Генеральный прокурор Юрий Чайка выступал на заключительном заседании палаты весенней сессии. Он привел множество примеров того, что проведенные прокурорские проверки не носили массовый характер. Проверили в итоге десятые доли процента всех существующих организаций. И как раз те, что получают активную финансовую поддержку из США, и чью деятельность можно рассматривать как политическую. Что в этом странного? И я вновь обращаюсь к критикам: покажите в законе пункт, который не дает даже таким  НКО действовать!?

Как только Генеральная прокуратура РФ сформулирует свои предложения по новым поправкам в данный закон, я обещаю провести в СФ очень широкий круглый стол. Сделаем его открытым для представителей СМИ, самих НКО, научного сообщества. Сядем и обсудим все эти поправки. Если вы скажете, что какие-то поправки из уже принятого законодательства мешают вам, ну, давайте и их обсудим, и, может, также выйдем с предложениями что-то поменять.

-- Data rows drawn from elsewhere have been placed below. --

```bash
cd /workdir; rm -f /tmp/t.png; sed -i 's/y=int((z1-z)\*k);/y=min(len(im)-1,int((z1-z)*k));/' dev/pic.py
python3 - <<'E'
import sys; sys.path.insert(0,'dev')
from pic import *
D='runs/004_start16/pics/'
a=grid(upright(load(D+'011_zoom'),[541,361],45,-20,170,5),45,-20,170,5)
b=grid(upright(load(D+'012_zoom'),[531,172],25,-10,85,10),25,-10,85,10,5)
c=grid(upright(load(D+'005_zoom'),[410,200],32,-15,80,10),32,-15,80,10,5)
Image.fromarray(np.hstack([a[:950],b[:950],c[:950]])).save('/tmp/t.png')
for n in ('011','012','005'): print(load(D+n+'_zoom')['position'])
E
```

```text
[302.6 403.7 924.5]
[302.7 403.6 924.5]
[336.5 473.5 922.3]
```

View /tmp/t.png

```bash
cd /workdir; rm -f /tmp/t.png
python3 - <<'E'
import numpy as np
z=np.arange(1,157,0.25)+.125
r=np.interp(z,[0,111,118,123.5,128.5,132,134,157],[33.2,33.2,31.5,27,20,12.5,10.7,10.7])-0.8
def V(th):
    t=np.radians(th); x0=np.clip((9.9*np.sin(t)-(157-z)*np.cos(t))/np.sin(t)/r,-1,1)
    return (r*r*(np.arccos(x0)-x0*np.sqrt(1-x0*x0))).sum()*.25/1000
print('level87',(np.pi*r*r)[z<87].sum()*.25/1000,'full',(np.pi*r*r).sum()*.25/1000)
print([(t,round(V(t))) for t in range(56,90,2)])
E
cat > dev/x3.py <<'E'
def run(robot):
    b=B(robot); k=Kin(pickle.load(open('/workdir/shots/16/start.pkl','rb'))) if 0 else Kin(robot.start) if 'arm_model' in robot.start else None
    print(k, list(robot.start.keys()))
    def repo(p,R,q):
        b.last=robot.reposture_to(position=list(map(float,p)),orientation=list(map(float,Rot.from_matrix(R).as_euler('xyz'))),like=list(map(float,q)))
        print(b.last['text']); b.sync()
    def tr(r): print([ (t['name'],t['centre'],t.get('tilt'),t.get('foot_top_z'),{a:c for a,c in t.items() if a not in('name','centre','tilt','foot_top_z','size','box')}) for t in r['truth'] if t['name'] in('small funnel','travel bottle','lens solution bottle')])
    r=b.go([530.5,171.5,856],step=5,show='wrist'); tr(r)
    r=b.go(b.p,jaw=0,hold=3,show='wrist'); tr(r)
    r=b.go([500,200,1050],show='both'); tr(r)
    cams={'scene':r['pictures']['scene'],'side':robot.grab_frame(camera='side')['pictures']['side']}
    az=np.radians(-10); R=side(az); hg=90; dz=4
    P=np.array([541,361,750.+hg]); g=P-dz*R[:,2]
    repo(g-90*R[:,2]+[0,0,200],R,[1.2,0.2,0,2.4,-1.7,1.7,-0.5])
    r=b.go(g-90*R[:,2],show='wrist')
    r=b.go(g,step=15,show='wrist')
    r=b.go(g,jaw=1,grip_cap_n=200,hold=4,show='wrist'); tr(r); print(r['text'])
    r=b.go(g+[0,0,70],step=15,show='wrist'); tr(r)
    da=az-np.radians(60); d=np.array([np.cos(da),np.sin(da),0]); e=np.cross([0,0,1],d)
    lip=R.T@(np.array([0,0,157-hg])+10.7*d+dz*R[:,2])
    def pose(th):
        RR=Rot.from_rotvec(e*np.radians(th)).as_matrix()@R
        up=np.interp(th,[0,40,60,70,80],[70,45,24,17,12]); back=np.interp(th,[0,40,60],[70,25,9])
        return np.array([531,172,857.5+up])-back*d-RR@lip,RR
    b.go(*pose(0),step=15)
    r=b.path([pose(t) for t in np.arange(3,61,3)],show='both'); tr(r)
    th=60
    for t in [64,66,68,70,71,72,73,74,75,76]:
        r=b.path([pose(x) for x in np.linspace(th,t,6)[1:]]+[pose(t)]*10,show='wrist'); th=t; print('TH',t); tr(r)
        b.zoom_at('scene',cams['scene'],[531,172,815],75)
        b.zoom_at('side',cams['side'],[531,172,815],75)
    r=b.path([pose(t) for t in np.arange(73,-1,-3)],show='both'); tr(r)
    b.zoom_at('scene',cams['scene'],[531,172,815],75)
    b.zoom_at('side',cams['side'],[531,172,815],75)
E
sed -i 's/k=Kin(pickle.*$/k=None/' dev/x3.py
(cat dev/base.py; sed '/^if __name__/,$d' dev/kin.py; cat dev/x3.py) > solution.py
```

Едва мы начинаем обсуждать любые резонансные проблемы юридическим языком, как только поворачиваемся от мифов к тексту закона, многие вопросы исчезают сами собой. На одну минуту вернусь к так называемому закону о защите религиозных чувств. На заседании нашего комитета было эмоциональное, и даже пафосное, выступление представителя одной общественной организации, который возмущался и говорил, что данный документ ограничивает чьи-то права. Я задал ему вопрос: "Скажите, у вас к диспозиции статьи УК есть замечания?" Он не нашел что ответить. Мы дали время, предложили подумать, сформулировать спорную диспозицию как-то иначе.

- И что он в итоге ответил?

- То, что без этой статьи уголовного закона вообще можно обойтись. И что получилось? Общество после безобразий в ХХС обратило внимание, что специальных норм для таких случаев нет, и поэтому по статье "Хулиганство" за это судить нельзя. Но когда появляется специальный состав, который делает акцент на субъективную сторону, представители либеральных кругов начинают говорить, что без всего этого можно обходиться. Где здесь логика?

- С законодательством об "иностранных агентах" получается та же история?

-  Именно так. Мы, повторюсь, широко обсудим все эти поправки в законодательство об НКО. И если люди потрудятся показать мне статью, норму, которая некоторым подобных организациям мешает свободно действовать в России, мы рассмотрим такую статью или норму на предмет возможных изменений. Правда, когда ты переходишь с людьми на такой язык, они, как правило, теряют интерес к общению с тобой. Ведь приходится обсуждать именно нормы закона, а не то, что вы по поводу этих норм придумали или слышали где-то и от кого-то. Ведь даже у меня на комитете некоторые люди обсуждают не положения закона, принятого Государственной думой, а то, что по этому поводу пишут в газетах. Но мне на комитете не интересно, что пишут в газетах! Мне нужно принять решение о конкретном законе. Поэтому будьте добры, если у вас из прессы появилась какая-то информация, рационально ее оценивайте и научитесь формулировать свои замечания и возражения по поводу определенных норм. Самое главное – будьте конкретны!